Another character, Jon Snow, is the bastard son of Edard Stark.  He is sent to 'the Wall' but eventually becomes a leader.  His younger sister and brother in the meantime are having adventures of their own.  The younger brother early on, catches Cersei and her brother in flagrante delecto and is tossed from a tower with no memory of what happened and paralysed.  His sister, who wants to be a warrior, ends up alone after her father's death and abducted by reprobrate who plans to sell her off.  They begin to form a strange alliance on their journey and this is another sub plot.  The middle sister, Sansa, becomes a major character and is meant to be married to the horrid Joffrey but, when he chooses another bride, is instead later married to Tyrion Lannister, the dwarf, for whom she cares not at all.

She is rescued after Tyrion is accused of Joffrey's murder by Petyr Baelis, the Machiavellian character of the series.  He, no doubt, has plans to make her Queen of his own kingdom when he finds one.  He is an incredibly polished devious man who represents the higher public servants of the world everywhere.  He schemes and manipulates right down to telling whores how to do their job.

In fact there are many sub plots and major plots but they are beginning to come together.  Nonetheless they are often glued by grisly deaths.  Lesser characters in the series all have complexity and add considerable weight to an extraordinary plot.  Each scene is meticulously put together from the costumes, the fabulous sets and lighting to create mood and ambience.  Never in my mind has there been a more perfect show.  I doubt there ever will be again.

Did I mention there are dragons?  Daenerys is also known as Kaleeshi, 'the mother of dragons' and these, the wolves of Northfell and the Wildlings make up the only supernatural parts of the show.  None is overdone so the sense of realism prevails. 

Am I raving?  Those of you who watch it know I'm not.  Those who don't watch it have the pleasure of discovering that I'm not.

It is like a modern version of Shakespeare, but his Globe Theatre is the Media and the best artisans of their time are his producers and actors.  If he were alive today he would be glued to his television set and waiting for the next episode.  In this show I'm sure he would have felt he had found his peers.

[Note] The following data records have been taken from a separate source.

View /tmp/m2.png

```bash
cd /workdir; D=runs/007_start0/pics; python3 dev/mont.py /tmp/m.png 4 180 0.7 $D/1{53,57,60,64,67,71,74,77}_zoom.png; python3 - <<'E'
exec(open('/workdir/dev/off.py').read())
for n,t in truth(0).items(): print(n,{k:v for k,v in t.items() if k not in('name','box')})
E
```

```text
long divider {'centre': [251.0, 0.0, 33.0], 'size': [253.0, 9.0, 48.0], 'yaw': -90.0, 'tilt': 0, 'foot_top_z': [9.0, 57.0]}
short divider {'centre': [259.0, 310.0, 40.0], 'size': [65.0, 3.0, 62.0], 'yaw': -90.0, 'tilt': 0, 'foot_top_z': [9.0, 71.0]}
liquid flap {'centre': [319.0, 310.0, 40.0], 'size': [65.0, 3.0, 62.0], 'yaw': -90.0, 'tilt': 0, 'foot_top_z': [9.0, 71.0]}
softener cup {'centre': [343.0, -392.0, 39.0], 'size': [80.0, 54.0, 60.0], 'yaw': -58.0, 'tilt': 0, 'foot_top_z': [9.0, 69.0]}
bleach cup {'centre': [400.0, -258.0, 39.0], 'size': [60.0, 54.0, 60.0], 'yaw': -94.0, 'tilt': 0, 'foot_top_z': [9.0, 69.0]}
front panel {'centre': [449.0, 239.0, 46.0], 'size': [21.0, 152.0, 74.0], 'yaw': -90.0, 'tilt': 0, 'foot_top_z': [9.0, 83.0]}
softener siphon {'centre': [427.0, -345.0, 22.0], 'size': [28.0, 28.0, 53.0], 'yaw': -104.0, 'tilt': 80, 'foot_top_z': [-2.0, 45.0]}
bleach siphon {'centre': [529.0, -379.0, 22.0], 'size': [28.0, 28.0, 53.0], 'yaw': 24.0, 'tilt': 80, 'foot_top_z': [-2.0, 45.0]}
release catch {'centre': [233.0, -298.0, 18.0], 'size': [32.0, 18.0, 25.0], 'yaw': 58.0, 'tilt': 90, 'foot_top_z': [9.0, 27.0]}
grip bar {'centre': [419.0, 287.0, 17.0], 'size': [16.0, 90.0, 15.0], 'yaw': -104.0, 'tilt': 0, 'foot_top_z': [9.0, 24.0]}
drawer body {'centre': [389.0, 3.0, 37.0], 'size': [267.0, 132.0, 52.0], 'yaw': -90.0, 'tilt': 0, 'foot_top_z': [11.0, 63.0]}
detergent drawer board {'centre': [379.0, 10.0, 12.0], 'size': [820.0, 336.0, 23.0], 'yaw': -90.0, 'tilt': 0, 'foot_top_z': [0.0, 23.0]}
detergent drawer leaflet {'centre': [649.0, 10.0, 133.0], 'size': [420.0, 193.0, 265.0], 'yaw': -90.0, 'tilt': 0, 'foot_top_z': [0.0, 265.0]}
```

I salute the author of the books on which the series is based, George R.R. Martin.  Perhaps his double, middle initials give a hint to the fact that he likes to make things complex.  Whatever the reason I am in awe of him.

I also salute two masters of film making in David Benioff and D.B. Weiss.  The latest issue of Vanity Fair calls this show the best television series ever made.  That is high praise from the highly respected News Journal.  However it is its fans all over the world that prove that quality still wins over crass.  In the sit-com "The Big Bang Theory", which I confess to liking immensely, even Sheldon has something to say about it.  "How good is "Game of Thrones"," he enthuses.  From this shows producers, through him, comes high praise.

It is almost sad to watch the best television you are ever likely to see.  At the same time it would be worse if it had not come about.  What it shows is that the media is still capable of reaching beyond it's last best to further better itself.  It is an analogy to the human race.  We are always capable of going one better and to grow.  It is heartening to know.

I had been beginning to feel that technology was marking the end of the evolution of the human race but perhaps I am wrong.  We are still  progressing.  There is not much new technology in "Game of Thrones" in respect to special effects.  It is simply the marriage of great talent with television.  In the game of life, it seems, the human mind is still capable of originality.  That gives me hope when I had begun to think humans were running out of initiative in the face of massive technological revolution.

Long may our minds reign supreme above technology.  In my 'game of thrones' I fear the day technology is incorporated in the human minds.  Technology is there for us to use and must be kept in its place.  The greatest power of all rests with us and our minds and of what they are capable.  They are our greatest kingdom.

END






Tuesday 3 June 2014

MANNERS

The Absence of Manners 

 'Manners' is a most misunderstood concept.  It is not the same as 'etiquette', which is culturally accepted modes of behaviour such as laying a knife to the right of a plate and a fork to the left.

In some cultures it is considered good etiquette to belch after a meal to show satisfaction.  Thank goodness it isn't in Western Society, not that it stops some people.  Blowing your nose at the table is also anathema to me.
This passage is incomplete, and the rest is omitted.